A train arrived as we reached the stairs. A throng of fey disembarked, pushing to the exits with the excitement of children. Dylan and I shoved our way up the steps, fighting elbows and wings and nasty glares. We exited to the corner of Arlington and Boylston.
Police guarded the entrance gates of the Public Garden, blocking everyone from entering. The streets were mobbed. We joined the crowd heading for the Common, hundreds of people of every conceivable species of fey imaginable.
At the end of the block, the Common glowed with more radiant essence. The light burned brightest through the bare limbs of the trees where the land sloped up to the towering Civil War monument and the fairy hill beyond it. Fairies of all kinds filled the sky, their wings flaming with essence as they swooped and swirled in dance. As we ran down the lane that passed the bandstand, the crowd swelled, slowing down as more people flooded into the park. Everyone wanted to be on the hill.
I stopped, amazed. An inverted funnel of misty gray light twisted into the sky, long wisps of the Taint revolving around it.
Dylan spoke in my ear with awe and wonder in his voice. “It’s really opening, Connor. The veil is opening.”

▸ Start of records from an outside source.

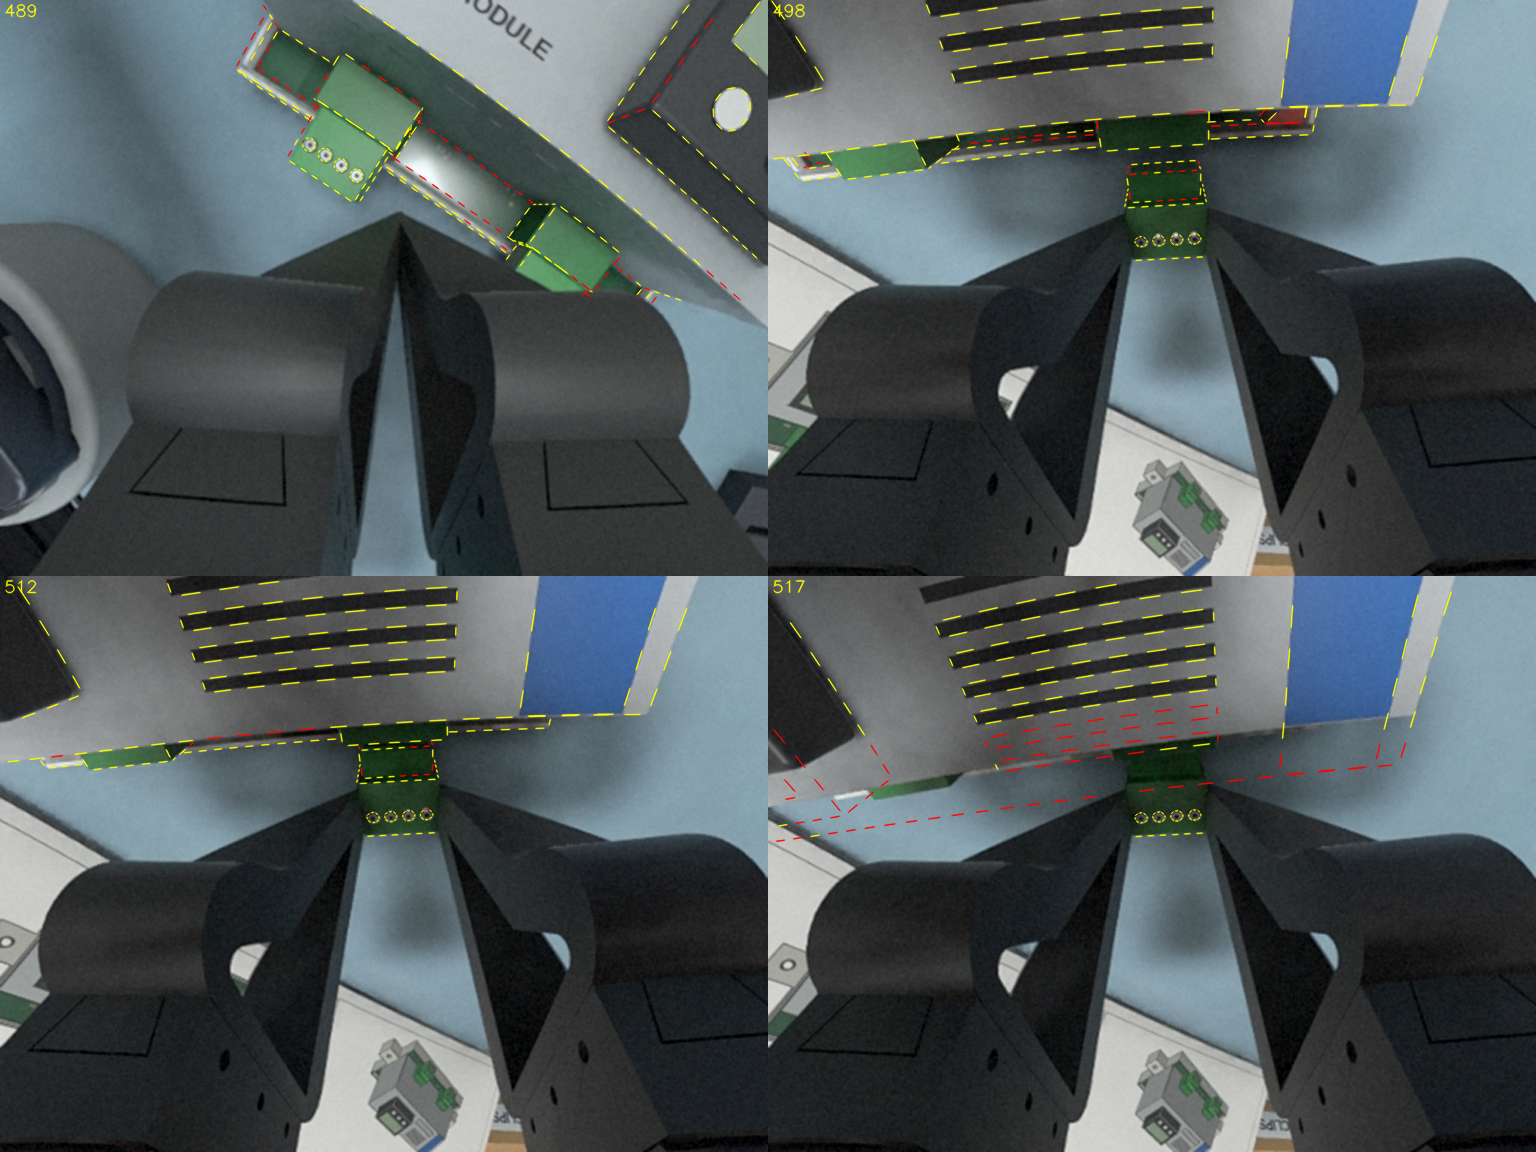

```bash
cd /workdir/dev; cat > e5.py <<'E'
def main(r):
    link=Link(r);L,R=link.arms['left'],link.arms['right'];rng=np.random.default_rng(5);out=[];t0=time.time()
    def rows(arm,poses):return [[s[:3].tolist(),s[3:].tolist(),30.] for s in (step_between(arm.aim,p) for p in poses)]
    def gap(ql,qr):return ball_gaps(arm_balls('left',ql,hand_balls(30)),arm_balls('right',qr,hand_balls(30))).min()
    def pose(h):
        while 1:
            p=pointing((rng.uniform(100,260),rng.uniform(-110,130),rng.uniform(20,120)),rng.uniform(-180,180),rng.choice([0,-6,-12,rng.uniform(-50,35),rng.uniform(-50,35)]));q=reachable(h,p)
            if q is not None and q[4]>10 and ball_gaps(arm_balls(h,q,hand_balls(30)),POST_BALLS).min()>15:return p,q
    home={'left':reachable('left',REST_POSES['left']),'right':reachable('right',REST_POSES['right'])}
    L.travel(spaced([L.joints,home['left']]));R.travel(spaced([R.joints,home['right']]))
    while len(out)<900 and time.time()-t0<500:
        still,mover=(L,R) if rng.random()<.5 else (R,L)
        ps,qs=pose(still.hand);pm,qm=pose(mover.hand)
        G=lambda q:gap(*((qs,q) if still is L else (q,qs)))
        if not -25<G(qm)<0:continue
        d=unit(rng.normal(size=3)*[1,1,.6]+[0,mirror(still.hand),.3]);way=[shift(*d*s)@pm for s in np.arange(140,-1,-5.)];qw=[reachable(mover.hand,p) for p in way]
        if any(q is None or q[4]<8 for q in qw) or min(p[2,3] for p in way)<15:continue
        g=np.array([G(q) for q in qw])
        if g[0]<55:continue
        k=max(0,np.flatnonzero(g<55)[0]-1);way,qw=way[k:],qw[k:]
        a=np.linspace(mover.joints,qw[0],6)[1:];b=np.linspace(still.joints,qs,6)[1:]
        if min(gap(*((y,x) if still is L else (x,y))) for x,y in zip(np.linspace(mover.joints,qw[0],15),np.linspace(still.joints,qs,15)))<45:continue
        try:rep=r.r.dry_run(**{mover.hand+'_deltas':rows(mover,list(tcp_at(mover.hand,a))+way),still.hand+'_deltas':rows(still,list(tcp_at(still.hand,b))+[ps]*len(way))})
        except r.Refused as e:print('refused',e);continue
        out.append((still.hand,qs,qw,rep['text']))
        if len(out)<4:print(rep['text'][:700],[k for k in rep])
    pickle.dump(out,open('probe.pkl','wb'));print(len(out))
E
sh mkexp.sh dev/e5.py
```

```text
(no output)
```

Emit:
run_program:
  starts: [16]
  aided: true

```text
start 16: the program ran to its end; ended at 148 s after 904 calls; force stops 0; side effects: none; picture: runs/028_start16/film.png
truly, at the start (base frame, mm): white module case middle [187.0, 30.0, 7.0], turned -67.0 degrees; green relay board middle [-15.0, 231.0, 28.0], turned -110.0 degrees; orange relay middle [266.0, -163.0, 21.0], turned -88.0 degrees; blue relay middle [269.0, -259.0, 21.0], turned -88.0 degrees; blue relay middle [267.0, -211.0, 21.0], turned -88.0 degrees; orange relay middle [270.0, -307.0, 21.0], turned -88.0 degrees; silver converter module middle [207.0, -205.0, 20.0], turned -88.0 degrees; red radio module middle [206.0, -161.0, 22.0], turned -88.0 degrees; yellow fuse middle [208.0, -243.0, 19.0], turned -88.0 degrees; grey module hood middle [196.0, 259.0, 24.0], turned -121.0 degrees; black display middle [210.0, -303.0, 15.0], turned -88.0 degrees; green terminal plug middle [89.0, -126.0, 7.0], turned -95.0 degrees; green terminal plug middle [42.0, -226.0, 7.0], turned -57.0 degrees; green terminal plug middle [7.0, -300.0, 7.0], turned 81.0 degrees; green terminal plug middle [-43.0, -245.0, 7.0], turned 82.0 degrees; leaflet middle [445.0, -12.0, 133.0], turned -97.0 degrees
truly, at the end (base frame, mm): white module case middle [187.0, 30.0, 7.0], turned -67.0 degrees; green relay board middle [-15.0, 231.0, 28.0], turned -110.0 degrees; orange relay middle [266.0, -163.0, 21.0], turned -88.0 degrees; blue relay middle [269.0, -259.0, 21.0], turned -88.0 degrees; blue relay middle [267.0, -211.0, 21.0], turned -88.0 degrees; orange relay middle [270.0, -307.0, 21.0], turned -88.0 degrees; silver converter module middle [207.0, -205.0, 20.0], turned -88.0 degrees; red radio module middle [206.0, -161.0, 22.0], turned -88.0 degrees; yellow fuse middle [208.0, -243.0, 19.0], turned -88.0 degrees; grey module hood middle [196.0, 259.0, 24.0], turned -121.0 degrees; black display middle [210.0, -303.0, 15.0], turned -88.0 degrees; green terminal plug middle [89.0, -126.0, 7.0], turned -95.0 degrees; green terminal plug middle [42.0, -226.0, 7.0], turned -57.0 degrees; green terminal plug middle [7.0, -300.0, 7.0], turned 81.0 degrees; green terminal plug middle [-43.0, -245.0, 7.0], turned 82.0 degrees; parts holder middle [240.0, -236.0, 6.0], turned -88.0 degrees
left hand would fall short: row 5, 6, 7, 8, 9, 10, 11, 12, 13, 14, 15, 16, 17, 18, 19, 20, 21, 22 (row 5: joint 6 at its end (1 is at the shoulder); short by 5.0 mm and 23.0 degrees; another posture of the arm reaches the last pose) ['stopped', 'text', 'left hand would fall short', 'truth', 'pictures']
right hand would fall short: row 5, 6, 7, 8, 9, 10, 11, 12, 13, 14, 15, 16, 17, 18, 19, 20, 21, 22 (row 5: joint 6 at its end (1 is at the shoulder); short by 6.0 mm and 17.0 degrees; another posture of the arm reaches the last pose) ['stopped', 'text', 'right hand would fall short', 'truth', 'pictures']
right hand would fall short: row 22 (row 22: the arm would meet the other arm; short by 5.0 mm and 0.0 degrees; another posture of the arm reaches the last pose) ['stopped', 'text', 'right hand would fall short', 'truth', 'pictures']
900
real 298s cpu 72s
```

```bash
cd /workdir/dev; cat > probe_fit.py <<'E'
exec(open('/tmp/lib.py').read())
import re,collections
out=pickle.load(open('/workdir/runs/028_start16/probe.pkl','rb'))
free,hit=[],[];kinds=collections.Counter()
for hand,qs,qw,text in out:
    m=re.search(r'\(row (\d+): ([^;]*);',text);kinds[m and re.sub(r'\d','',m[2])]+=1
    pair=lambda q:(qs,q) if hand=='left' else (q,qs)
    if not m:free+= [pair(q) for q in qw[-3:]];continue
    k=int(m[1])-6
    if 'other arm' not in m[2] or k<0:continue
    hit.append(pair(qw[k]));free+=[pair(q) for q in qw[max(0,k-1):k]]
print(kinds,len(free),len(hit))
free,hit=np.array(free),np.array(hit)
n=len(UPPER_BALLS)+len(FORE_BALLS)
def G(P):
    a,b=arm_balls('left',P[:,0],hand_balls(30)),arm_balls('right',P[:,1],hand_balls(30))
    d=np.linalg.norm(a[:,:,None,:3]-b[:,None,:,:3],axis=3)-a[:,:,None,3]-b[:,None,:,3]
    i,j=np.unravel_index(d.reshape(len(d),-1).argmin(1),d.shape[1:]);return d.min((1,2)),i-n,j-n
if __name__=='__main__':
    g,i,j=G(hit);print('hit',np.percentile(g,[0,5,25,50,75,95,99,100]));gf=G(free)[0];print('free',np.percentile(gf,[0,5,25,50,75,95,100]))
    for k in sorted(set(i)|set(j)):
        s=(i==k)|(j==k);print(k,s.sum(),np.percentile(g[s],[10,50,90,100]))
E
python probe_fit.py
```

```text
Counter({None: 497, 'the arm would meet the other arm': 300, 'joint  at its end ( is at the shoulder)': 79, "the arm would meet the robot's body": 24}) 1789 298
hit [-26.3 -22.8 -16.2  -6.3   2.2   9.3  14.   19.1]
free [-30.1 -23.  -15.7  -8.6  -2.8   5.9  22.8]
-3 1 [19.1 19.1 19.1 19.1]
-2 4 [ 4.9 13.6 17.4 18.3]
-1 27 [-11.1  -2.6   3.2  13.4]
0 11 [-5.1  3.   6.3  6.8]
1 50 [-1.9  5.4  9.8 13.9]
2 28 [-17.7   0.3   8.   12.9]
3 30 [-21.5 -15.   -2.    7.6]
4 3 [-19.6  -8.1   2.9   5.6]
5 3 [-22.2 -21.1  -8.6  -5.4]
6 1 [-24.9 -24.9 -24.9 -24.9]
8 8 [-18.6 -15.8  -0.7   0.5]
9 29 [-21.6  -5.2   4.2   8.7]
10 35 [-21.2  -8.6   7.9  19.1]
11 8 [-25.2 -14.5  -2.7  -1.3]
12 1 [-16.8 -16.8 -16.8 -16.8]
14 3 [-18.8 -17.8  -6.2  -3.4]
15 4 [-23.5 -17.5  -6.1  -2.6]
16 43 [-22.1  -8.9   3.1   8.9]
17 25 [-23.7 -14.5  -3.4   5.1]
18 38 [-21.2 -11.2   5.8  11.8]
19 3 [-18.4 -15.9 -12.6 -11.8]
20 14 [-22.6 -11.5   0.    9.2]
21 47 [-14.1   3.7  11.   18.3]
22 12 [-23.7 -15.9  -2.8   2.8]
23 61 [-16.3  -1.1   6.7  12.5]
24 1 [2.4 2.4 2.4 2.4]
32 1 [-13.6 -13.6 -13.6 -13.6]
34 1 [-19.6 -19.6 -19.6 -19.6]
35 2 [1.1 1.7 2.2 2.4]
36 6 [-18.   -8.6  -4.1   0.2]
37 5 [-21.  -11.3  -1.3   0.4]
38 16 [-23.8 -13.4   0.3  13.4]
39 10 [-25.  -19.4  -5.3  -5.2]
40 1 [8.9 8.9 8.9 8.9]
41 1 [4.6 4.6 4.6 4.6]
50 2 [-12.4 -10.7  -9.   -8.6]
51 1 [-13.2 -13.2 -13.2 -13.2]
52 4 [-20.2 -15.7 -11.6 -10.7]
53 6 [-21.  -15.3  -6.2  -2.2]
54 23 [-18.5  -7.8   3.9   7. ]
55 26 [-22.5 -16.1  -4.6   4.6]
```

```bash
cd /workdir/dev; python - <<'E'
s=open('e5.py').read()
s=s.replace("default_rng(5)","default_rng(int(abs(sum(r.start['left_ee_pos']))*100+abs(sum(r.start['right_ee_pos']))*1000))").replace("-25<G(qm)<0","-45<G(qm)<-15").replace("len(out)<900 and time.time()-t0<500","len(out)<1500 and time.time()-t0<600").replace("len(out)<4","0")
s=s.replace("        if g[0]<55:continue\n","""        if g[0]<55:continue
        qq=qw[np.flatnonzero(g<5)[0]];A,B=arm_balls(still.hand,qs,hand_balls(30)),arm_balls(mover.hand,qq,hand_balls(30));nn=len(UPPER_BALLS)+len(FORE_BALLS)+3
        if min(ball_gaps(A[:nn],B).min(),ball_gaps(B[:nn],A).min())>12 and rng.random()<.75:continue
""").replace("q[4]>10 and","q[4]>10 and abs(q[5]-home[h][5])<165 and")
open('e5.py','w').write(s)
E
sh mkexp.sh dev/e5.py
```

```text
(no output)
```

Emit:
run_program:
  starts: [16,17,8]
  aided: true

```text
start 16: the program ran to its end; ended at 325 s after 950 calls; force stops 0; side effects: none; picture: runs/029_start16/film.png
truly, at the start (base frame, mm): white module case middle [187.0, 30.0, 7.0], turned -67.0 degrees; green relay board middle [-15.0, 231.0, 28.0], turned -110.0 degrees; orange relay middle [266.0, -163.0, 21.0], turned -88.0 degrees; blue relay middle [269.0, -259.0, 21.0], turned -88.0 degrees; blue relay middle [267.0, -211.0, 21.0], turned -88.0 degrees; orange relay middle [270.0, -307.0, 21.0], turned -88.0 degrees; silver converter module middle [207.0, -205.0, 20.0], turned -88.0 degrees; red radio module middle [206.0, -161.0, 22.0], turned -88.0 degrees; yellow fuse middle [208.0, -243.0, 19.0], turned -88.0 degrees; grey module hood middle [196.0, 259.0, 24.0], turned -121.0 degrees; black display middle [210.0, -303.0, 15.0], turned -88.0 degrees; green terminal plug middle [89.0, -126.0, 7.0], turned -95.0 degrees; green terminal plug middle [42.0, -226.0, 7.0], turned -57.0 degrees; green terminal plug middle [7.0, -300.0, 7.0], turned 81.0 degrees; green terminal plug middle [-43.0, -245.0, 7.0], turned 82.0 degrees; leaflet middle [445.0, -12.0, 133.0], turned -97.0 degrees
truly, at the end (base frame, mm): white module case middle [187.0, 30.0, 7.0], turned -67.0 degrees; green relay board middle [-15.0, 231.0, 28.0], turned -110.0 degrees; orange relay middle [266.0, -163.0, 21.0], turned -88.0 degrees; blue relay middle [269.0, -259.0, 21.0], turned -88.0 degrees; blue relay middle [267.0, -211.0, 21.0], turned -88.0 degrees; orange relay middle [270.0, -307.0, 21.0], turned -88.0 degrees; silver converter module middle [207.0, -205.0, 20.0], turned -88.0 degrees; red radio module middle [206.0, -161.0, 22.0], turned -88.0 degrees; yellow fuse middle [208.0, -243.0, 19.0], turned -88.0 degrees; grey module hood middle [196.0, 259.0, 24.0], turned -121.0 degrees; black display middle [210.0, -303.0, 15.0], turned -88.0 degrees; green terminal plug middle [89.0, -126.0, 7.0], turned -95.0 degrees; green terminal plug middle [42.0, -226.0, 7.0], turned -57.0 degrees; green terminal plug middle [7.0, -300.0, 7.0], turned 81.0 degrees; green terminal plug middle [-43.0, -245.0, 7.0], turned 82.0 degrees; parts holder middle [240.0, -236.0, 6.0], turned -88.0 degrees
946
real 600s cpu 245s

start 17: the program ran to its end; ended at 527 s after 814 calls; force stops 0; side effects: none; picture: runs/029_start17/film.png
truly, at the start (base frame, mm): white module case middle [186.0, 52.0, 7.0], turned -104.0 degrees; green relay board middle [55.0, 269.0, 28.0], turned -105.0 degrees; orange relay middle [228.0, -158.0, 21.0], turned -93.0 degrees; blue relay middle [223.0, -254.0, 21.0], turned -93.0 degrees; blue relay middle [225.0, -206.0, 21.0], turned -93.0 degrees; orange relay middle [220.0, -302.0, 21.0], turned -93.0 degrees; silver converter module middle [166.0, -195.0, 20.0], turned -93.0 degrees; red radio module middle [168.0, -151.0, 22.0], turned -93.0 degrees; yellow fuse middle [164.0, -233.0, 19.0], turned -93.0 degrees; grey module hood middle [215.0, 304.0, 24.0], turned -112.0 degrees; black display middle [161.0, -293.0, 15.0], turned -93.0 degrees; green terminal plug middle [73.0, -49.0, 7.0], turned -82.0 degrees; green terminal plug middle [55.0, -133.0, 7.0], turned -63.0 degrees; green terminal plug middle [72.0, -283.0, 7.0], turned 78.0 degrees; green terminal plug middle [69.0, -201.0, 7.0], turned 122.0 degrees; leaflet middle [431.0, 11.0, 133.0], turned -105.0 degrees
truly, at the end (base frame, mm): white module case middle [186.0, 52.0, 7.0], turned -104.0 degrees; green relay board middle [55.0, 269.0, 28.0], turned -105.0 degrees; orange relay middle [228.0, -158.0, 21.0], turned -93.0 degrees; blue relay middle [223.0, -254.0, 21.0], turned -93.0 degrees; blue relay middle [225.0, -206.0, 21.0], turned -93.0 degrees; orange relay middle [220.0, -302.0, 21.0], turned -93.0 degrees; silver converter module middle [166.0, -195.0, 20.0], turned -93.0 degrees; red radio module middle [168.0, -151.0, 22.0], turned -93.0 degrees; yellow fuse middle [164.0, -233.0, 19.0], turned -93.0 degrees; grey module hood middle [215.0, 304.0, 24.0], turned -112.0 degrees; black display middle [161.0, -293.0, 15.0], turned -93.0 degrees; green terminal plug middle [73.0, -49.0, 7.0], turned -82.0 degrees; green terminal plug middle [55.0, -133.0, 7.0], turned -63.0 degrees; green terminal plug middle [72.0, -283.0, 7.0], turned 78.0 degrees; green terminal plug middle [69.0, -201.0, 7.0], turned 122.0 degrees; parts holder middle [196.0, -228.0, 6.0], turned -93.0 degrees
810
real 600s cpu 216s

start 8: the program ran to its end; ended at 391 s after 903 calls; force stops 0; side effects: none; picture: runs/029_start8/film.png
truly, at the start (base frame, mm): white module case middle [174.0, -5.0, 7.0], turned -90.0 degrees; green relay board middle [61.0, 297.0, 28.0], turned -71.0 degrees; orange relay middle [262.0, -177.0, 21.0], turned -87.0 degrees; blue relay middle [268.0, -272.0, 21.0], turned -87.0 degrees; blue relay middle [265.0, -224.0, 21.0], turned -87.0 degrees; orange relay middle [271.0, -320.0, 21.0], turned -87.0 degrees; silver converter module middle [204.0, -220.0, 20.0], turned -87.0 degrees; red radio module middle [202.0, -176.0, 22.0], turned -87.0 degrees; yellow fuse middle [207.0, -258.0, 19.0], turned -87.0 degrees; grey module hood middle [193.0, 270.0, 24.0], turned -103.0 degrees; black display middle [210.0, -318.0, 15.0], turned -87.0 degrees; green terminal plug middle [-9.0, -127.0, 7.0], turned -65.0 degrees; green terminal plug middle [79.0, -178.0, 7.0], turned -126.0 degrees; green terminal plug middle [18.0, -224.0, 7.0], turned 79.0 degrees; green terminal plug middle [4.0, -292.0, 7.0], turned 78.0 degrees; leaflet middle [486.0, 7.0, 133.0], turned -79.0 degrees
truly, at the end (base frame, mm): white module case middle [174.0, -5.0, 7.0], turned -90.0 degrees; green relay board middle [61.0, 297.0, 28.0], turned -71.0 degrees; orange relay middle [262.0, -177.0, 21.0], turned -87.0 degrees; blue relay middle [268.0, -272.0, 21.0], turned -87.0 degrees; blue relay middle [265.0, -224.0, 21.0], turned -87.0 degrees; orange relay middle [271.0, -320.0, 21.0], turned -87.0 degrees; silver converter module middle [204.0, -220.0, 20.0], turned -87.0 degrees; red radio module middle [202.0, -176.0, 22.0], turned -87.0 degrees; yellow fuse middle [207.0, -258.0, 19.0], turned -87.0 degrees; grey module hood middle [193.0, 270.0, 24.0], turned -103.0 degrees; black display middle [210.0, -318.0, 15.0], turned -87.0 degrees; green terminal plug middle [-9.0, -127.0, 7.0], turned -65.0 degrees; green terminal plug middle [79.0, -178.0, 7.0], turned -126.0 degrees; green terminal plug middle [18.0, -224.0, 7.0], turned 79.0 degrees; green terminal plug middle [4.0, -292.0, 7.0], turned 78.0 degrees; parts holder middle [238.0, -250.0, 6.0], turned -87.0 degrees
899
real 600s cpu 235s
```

I pushed ahead. “That thing better be exit only.”
CHAPTER 29
Thousands of laughing and shouting people packed the blocked-off streets around the Common. Groups gathered and merged with a confusion of harps and lutes, drums, horns, and electric guitars on portable amps. Anything that could make a noise, someone banged, blew, or strummed-elven death dirges clashing with Irish bands playing tympani punk, dwarven horns blasting against Gaelic windpipes against police whistles and megaphones-even a mariachi band on the baseball diamond. Fey and human alike danced and cheered, humans in Halloween costumes, fey in the traditional garb of their clans.